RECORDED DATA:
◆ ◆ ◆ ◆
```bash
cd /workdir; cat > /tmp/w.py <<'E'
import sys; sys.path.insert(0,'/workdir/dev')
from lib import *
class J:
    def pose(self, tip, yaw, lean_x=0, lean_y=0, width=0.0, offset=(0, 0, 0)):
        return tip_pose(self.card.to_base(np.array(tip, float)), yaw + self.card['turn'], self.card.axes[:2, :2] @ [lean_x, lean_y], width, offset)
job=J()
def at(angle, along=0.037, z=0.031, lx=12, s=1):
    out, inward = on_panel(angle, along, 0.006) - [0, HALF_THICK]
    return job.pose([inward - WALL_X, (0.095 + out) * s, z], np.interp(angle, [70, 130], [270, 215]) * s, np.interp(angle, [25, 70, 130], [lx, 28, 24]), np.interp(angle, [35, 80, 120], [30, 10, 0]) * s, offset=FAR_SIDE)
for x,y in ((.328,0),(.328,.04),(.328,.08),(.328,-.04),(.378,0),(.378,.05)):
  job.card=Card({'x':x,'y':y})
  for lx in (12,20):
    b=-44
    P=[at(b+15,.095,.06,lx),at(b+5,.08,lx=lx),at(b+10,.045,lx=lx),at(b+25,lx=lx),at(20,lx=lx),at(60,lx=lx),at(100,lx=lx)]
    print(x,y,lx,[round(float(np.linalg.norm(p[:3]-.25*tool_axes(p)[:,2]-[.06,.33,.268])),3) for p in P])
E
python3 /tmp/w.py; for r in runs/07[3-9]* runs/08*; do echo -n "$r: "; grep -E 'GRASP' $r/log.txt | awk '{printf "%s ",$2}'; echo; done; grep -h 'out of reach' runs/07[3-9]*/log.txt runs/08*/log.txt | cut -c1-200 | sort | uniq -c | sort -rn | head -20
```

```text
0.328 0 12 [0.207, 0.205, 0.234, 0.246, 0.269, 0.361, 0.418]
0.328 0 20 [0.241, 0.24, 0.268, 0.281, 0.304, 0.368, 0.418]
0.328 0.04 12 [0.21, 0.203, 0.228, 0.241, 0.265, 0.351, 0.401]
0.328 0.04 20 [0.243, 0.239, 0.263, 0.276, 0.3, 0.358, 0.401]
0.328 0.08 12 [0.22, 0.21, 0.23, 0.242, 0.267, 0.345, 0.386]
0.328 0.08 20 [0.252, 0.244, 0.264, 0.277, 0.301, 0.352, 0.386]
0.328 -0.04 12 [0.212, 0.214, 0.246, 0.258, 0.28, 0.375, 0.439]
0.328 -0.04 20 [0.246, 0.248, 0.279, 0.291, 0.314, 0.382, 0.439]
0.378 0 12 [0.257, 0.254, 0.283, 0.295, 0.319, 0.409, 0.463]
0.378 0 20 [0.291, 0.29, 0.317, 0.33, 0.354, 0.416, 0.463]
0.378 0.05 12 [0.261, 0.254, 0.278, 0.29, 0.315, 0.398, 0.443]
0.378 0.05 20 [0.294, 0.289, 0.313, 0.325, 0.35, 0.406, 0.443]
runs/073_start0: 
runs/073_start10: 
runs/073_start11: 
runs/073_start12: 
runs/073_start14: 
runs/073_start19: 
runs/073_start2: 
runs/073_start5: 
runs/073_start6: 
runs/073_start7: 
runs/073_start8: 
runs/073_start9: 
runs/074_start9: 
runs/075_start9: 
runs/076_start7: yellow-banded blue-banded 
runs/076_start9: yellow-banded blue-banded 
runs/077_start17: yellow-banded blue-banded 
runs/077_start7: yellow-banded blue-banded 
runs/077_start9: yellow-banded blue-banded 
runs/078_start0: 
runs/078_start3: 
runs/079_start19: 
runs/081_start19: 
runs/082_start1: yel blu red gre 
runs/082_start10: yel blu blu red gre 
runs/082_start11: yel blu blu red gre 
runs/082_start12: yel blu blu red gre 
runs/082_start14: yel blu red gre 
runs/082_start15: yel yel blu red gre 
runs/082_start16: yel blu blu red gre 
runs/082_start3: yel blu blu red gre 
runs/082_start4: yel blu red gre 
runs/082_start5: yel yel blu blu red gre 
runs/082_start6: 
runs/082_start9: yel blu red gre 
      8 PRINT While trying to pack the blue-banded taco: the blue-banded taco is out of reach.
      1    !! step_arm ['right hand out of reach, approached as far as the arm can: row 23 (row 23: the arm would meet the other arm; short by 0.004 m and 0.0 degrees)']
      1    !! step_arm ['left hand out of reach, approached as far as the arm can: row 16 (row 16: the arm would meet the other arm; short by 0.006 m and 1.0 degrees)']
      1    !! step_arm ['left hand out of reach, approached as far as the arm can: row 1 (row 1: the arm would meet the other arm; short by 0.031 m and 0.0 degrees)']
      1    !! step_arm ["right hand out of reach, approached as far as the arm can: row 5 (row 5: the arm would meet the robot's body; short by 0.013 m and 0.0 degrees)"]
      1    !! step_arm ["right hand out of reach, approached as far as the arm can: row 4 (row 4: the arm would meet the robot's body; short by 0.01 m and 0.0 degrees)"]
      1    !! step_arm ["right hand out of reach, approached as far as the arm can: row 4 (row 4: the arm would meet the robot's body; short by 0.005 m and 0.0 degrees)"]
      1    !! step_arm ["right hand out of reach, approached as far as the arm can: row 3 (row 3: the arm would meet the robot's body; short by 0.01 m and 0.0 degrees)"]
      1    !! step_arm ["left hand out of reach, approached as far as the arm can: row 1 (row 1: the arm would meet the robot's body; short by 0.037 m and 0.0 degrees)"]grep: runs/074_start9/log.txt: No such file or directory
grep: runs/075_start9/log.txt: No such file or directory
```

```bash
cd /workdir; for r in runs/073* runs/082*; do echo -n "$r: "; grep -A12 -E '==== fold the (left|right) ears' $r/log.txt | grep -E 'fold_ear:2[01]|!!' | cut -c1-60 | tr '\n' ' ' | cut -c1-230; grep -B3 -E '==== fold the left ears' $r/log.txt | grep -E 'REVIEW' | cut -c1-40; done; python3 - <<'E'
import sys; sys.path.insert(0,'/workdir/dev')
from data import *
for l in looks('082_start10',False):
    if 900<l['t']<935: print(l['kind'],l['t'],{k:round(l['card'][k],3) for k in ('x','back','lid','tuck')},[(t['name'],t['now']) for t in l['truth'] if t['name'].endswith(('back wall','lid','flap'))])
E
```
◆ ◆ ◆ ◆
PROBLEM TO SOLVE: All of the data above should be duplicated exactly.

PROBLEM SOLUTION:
```bash
cd /workdir; cat > /tmp/w.py <<'E'
import sys; sys.path.insert(0,'/workdir/dev')
from lib import *
class J:
    def pose(self, tip, yaw, lean_x=0, lean_y=0, width=0.0, offset=(0, 0, 0)):
        return tip_pose(self.card.to_base(np.array(tip, float)), yaw + self.card['turn'], self.card.axes[:2, :2] @ [lean_x, lean_y], width, offset)
job=J()
def at(angle, along=0.037, z=0.031, lx=12, s=1):
    out, inward = on_panel(angle, along, 0.006) - [0, HALF_THICK]
    return job.pose([inward - WALL_X, (0.095 + out) * s, z], np.interp(angle, [70, 130], [270, 215]) * s, np.interp(angle, [25, 70, 130], [lx, 28, 24]), np.interp(angle, [35, 80, 120], [30, 10, 0]) * s, offset=FAR_SIDE)
for x,y in ((.328,0),(.328,.04),(.328,.08),(.328,-.04),(.378,0),(.378,.05)):
  job.card=Card({'x':x,'y':y})
  for lx in (12,20):
    b=-44
    P=[at(b+15,.095,.06,lx),at(b+5,.08,lx=lx),at(b+10,.045,lx=lx),at(b+25,lx=lx),at(20,lx=lx),at(60,lx=lx),at(100,lx=lx)]
    print(x,y,lx,[round(float(np.linalg.norm(p[:3]-.25*tool_axes(p)[:,2]-[.06,.33,.268])),3) for p in P])
E
python3 /tmp/w.py; for r in runs/07[3-9]* runs/08*; do echo -n "$r: "; grep -E 'GRASP' $r/log.txt | awk '{printf "%s ",$2}'; echo; done; grep -h 'out of reach' runs/07[3-9]*/log.txt runs/08*/log.txt | cut -c1-200 | sort | uniq -c | sort -rn | head -20
```

```text
0.328 0 12 [0.207, 0.205, 0.234, 0.246, 0.269, 0.361, 0.418]
0.328 0 20 [0.241, 0.24, 0.268, 0.281, 0.304, 0.368, 0.418]
0.328 0.04 12 [0.21, 0.203, 0.228, 0.241, 0.265, 0.351, 0.401]
0.328 0.04 20 [0.243, 0.239, 0.263, 0.276, 0.3, 0.358, 0.401]
0.328 0.08 12 [0.22, 0.21, 0.23, 0.242, 0.267, 0.345, 0.386]
0.328 0.08 20 [0.252, 0.244, 0.264, 0.277, 0.301, 0.352, 0.386]
0.328 -0.04 12 [0.212, 0.214, 0.246, 0.258, 0.28, 0.375, 0.439]
0.328 -0.04 20 [0.246, 0.248, 0.279, 0.291, 0.314, 0.382, 0.439]
0.378 0 12 [0.257, 0.254, 0.283, 0.295, 0.319, 0.409, 0.463]
0.378 0 20 [0.291, 0.29, 0.317, 0.33, 0.354, 0.416, 0.463]
0.378 0.05 12 [0.261, 0.254, 0.278, 0.29, 0.315, 0.398, 0.443]
0.378 0.05 20 [0.294, 0.289, 0.313, 0.325, 0.35, 0.406, 0.443]
runs/073_start0: 
runs/073_start10: 
runs/073_start11: 
runs/073_start12: 
runs/073_start14: 
runs/073_start19: 
runs/073_start2: 
runs/073_start5: 
runs/073_start6: 
runs/073_start7: 
runs/073_start8: 
runs/073_start9: 
runs/074_start9: 
runs/075_start9: 
runs/076_start7: yellow-banded blue-banded 
runs/076_start9: yellow-banded blue-banded 
runs/077_start17: yellow-banded blue-banded 
runs/077_start7: yellow-banded blue-banded 
runs/077_start9: yellow-banded blue-banded 
runs/078_start0: 
runs/078_start3: 
runs/079_start19: 
runs/081_start19: 
runs/082_start1: yel blu red gre 
runs/082_start10: yel blu blu red gre 
runs/082_start11: yel blu blu red gre 
runs/082_start12: yel blu blu red gre 
runs/082_start14: yel blu red gre 
runs/082_start15: yel yel blu red gre 
runs/082_start16: yel blu blu red gre 
runs/082_start3: yel blu blu red gre 
runs/082_start4: yel blu red gre 
runs/082_start5: yel yel blu blu red gre 
runs/082_start6: 
runs/082_start9: yel blu red gre 
      8 PRINT While trying to pack the blue-banded taco: the blue-banded taco is out of reach.
      1    !! step_arm ['right hand out of reach, approached as far as the arm can: row 23 (row 23: the arm would meet the other arm; short by 0.004 m and 0.0 degrees)']
      1    !! step_arm ['left hand out of reach, approached as far as the arm can: row 16 (row 16: the arm would meet the other arm; short by 0.006 m and 1.0 degrees)']
      1    !! step_arm ['left hand out of reach, approached as far as the arm can: row 1 (row 1: the arm would meet the other arm; short by 0.031 m and 0.0 degrees)']
      1    !! step_arm ["right hand out of reach, approached as far as the arm can: row 5 (row 5: the arm would meet the robot's body; short by 0.013 m and 0.0 degrees)"]
      1    !! step_arm ["right hand out of reach, approached as far as the arm can: row 4 (row 4: the arm would meet the robot's body; short by 0.01 m and 0.0 degrees)"]
      1    !! step_arm ["right hand out of reach, approached as far as the arm can: row 4 (row 4: the arm would meet the robot's body; short by 0.005 m and 0.0 degrees)"]
      1    !! step_arm ["right hand out of reach, approached as far as the arm can: row 3 (row 3: the arm would meet the robot's body; short by 0.01 m and 0.0 degrees)"]
      1    !! step_arm ["left hand out of reach, approached as far as the arm can: row 1 (row 1: the arm would meet the robot's body; short by 0.037 m and 0.0 degrees)"]grep: runs/074_start9/log.txt: No such file or directory
grep: runs/075_start9/log.txt: No such file or directory
```

```bash
cd /workdir; for r in runs/073* runs/082*; do echo -n "$r: "; grep -A12 -E '==== fold the (left|right) ears' $r/log.txt | grep -E 'fold_ear:2[01]|!!' | cut -c1-60 | tr '\n' ' ' | cut -c1-230; grep -B3 -E '==== fold the left ears' $r/log.txt | grep -E 'REVIEW' | cut -c1-40; done; python3 - <<'E'
import sys; sys.path.insert(0,'/workdir/dev')
from data import *
for l in looks('082_start10',False):
    if 900<l['t']<935: print(l['kind'],l['t'],{k:round(l['card'][k],3) for k in ('x','back','lid','tuck')},[(t['name'],t['now']) for t in l['truth'] if t['name'].endswith(('back wall','lid','flap'))])
E
```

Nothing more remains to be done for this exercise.